When we control our own responses, it is amazing how those around us begin to change.

The other thing that I had to realize is that his crying and anger were not about me, so I was able to stop taking his behavior personally. His actions were secondary to his own feelings, core beliefs, and fears. In other words, he was doing the best he could.

With our kids, we are lucky because our core emotion or feeling towards them is love. If we go back to that place of love and what we love about them, it becomes simple to say to yourself “How can I love my child right now in this situation?”, and patience will come more easily.

I was at a conference recently where a parent asked, “How do I not get irritated with my 4 year old that wants me to play with her all day when I have things to do, like the laundry?”

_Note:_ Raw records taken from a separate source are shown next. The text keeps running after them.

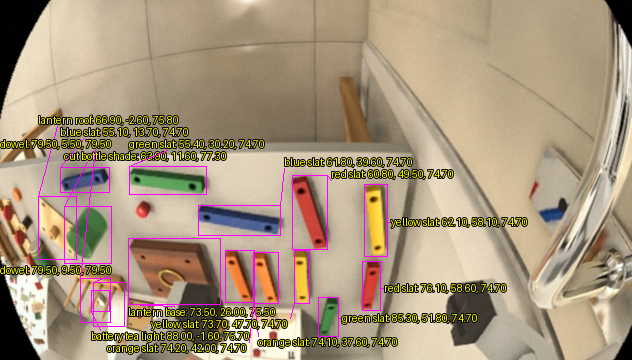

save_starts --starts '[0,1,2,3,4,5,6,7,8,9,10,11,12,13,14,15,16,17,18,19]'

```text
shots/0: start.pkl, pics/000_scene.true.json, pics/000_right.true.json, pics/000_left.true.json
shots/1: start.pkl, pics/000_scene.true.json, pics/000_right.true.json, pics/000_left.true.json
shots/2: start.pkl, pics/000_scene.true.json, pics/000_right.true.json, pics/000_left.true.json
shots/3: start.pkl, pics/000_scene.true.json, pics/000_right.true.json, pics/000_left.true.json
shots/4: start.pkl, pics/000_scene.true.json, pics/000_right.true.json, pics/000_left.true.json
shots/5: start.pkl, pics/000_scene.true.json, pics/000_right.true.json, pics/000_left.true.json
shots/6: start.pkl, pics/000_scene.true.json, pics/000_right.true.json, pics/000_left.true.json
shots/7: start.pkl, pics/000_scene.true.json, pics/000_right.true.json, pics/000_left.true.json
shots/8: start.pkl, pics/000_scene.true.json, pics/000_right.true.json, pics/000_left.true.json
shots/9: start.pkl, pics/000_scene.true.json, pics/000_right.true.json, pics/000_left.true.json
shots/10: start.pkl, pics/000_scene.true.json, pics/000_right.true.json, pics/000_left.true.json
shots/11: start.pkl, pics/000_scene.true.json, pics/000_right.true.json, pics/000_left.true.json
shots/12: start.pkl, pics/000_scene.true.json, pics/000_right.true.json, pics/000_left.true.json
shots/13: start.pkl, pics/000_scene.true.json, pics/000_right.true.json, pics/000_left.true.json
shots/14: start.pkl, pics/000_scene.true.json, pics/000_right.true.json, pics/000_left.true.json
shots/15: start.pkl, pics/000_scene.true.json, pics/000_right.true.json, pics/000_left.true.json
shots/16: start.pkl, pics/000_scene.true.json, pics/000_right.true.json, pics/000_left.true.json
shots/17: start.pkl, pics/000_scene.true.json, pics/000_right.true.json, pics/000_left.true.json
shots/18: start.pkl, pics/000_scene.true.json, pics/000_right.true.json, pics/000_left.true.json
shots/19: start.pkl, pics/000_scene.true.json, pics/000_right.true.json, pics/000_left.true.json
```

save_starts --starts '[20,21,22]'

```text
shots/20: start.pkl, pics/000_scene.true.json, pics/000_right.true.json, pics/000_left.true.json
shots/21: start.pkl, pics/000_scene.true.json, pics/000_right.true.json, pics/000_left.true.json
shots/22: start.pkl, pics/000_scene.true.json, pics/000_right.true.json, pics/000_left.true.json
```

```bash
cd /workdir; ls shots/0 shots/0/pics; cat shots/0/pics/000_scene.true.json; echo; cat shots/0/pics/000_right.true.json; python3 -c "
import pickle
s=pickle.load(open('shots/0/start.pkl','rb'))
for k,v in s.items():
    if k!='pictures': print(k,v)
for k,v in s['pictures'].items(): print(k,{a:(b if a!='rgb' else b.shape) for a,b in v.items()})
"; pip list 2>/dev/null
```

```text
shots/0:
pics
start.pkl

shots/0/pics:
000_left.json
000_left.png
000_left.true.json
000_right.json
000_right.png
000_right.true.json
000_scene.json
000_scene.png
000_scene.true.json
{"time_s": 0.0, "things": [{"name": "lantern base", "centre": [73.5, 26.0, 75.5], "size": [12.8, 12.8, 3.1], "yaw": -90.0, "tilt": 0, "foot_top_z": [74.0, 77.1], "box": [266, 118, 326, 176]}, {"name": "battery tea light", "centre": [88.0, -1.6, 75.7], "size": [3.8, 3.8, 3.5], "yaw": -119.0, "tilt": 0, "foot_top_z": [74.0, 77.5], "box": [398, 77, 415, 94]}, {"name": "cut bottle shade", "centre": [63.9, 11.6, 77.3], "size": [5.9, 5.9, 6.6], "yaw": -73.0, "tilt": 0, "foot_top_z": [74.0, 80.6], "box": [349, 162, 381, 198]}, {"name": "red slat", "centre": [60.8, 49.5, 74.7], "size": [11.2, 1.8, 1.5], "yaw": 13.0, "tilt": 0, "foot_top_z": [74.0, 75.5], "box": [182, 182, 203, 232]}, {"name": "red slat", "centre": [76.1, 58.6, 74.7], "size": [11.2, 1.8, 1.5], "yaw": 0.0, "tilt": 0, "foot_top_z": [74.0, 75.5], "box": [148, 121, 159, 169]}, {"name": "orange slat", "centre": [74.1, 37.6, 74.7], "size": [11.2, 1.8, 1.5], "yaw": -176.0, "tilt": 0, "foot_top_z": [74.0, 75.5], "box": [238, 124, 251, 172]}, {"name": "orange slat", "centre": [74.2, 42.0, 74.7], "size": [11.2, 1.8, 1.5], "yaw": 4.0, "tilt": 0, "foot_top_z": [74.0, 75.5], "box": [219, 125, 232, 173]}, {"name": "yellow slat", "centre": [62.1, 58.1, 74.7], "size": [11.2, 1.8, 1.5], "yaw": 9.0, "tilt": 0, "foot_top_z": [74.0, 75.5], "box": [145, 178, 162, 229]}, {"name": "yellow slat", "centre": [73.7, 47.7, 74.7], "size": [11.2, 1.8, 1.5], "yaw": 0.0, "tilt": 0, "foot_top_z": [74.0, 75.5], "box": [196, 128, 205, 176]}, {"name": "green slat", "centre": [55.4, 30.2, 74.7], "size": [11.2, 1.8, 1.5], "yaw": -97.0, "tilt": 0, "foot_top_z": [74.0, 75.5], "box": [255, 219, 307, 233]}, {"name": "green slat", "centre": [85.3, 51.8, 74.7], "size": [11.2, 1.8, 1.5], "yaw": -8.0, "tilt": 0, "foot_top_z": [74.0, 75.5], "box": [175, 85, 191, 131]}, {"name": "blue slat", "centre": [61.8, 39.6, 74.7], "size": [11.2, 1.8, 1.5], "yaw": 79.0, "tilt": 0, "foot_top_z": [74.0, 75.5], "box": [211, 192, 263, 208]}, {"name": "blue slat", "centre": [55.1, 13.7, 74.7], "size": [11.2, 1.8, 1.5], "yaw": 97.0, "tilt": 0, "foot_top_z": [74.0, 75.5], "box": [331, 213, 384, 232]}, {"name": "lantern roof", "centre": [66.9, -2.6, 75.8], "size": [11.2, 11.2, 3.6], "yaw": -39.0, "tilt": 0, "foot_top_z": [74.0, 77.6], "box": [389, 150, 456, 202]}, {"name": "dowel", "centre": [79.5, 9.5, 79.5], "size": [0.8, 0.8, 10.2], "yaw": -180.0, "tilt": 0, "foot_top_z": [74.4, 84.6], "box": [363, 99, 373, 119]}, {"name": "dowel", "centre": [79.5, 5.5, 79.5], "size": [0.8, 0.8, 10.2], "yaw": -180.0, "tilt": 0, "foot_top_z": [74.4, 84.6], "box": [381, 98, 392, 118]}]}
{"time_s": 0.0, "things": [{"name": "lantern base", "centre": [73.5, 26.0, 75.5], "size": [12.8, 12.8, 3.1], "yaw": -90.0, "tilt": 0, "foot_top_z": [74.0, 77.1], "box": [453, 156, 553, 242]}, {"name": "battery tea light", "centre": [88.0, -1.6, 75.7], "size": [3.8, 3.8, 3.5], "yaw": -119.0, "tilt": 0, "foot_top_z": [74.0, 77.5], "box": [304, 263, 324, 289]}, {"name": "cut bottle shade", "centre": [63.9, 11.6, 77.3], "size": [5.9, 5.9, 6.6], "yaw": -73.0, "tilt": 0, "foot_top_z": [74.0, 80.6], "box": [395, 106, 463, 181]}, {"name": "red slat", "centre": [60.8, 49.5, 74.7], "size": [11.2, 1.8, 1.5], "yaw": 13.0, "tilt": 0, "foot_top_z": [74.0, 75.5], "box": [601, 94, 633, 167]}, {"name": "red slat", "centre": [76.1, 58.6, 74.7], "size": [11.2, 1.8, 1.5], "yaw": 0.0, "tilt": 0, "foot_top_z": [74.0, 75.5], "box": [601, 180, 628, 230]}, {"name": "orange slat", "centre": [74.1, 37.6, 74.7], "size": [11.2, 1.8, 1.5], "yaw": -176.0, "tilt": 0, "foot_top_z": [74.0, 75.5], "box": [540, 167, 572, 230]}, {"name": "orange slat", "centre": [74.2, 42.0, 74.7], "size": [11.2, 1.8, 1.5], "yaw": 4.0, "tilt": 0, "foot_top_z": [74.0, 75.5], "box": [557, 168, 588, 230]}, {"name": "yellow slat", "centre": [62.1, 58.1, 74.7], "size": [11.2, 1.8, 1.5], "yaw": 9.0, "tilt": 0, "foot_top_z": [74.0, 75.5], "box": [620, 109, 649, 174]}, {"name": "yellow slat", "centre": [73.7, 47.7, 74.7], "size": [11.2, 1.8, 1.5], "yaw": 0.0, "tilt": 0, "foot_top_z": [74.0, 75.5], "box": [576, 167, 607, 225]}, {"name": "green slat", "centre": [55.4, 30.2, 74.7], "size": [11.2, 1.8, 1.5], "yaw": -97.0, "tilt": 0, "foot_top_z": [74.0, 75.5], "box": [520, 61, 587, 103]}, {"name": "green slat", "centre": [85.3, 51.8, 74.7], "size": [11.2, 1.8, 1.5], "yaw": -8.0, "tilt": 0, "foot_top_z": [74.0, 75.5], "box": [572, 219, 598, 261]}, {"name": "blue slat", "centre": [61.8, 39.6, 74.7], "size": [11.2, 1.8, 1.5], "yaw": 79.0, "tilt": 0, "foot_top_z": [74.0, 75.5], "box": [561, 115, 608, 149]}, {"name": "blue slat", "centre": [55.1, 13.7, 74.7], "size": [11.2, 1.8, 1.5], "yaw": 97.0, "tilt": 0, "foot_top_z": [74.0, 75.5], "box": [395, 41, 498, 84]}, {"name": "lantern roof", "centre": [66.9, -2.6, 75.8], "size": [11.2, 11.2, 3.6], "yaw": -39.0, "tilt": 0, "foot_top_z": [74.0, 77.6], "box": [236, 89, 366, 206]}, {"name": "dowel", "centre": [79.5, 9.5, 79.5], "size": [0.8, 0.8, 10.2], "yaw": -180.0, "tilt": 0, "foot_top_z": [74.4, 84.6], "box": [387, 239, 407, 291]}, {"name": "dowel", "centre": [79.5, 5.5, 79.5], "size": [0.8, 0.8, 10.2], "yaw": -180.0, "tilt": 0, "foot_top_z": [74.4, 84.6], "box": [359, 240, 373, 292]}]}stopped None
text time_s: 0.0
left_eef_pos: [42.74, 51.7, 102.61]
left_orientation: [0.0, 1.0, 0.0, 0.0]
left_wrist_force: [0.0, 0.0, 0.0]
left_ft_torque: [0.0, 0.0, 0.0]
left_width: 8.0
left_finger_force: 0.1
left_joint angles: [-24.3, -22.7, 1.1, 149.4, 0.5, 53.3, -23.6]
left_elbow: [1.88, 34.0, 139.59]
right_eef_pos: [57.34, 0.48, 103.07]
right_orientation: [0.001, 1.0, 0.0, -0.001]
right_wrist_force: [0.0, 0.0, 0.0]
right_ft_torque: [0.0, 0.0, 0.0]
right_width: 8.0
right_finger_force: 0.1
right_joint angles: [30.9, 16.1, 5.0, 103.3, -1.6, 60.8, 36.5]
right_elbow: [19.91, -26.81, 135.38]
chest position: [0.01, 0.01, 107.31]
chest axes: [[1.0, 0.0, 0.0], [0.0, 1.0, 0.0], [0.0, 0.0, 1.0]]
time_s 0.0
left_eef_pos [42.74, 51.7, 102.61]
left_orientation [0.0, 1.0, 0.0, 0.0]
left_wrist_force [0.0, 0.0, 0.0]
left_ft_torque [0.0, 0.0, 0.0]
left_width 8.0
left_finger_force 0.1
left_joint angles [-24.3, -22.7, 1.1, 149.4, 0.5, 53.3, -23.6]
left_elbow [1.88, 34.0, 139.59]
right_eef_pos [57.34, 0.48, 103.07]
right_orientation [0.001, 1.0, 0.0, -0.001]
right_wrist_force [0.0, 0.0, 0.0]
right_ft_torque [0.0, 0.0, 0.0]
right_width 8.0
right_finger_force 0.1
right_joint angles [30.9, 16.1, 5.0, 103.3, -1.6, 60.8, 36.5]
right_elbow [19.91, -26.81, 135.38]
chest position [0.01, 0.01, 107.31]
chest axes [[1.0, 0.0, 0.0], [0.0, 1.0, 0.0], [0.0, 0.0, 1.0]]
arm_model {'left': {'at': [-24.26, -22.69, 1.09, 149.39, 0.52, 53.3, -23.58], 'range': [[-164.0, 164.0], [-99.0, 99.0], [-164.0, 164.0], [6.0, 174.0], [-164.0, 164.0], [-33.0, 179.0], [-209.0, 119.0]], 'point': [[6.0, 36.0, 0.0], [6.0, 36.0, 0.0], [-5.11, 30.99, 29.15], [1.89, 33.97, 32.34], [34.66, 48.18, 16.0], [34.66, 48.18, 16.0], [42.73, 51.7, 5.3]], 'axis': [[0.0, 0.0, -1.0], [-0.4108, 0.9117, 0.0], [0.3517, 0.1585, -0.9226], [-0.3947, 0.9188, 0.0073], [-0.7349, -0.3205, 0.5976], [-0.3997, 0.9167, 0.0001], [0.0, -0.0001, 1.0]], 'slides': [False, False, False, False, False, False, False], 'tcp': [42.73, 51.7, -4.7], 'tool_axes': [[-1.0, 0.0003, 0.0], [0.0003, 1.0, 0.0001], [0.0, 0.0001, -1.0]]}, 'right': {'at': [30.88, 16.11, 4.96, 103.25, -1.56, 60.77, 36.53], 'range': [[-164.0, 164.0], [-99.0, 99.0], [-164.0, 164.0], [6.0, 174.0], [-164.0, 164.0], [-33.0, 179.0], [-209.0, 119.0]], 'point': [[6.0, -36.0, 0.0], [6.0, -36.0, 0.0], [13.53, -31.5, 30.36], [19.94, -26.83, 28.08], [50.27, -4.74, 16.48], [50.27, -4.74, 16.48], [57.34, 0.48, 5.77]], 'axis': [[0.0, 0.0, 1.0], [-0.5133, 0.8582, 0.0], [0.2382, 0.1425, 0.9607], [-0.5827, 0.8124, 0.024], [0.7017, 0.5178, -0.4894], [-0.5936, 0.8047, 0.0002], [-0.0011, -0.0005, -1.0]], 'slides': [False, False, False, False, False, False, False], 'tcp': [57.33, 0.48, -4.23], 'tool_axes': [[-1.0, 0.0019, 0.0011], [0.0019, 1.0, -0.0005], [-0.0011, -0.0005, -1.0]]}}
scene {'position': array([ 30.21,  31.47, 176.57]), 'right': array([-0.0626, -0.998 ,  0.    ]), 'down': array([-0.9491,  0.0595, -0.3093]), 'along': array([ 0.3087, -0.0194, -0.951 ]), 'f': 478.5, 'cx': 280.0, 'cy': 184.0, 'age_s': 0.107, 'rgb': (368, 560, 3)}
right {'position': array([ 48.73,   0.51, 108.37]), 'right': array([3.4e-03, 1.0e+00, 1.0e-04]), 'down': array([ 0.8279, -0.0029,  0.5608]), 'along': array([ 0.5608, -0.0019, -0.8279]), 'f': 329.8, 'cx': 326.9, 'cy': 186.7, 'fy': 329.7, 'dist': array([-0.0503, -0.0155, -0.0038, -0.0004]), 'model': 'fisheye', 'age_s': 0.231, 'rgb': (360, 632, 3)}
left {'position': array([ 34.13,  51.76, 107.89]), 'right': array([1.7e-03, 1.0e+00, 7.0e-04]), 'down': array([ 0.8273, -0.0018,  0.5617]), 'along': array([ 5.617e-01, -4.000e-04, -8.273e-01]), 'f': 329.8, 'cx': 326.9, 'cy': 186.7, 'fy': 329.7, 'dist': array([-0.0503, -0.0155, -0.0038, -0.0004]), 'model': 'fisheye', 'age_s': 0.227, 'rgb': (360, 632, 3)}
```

The speaker from stage was great. She said, “Your little girl just wants to be with you. Spend time with you.” As this mother listened, the speaker continued, “Don’t expect her not want to be with you. Take her with you to do the laundry. Let her help. Enjoy your time with her…this time with our children isn’t forever.”

So what do you do the next time you feel impatience bubbling up regarding your child?

First: check if your expectation for the situation is reasonable and if it is not, breathe and readjust.

Dr. Miguel Ruiz states in his amazingly-relevant book, The Four Agreements, “We judge others according to our image of perfection, and naturally they fall short of our expectations.”

Second: put yourself in their shoes: empathize, feel what they are feeling. That gives you understanding; remember, “When you know better, you do better.”

Third: choose to see the situation from a place of love. Ask yourself, “What does loving my child right now look like?”

Fourth: honor who your child came here to be…not who you want them to be.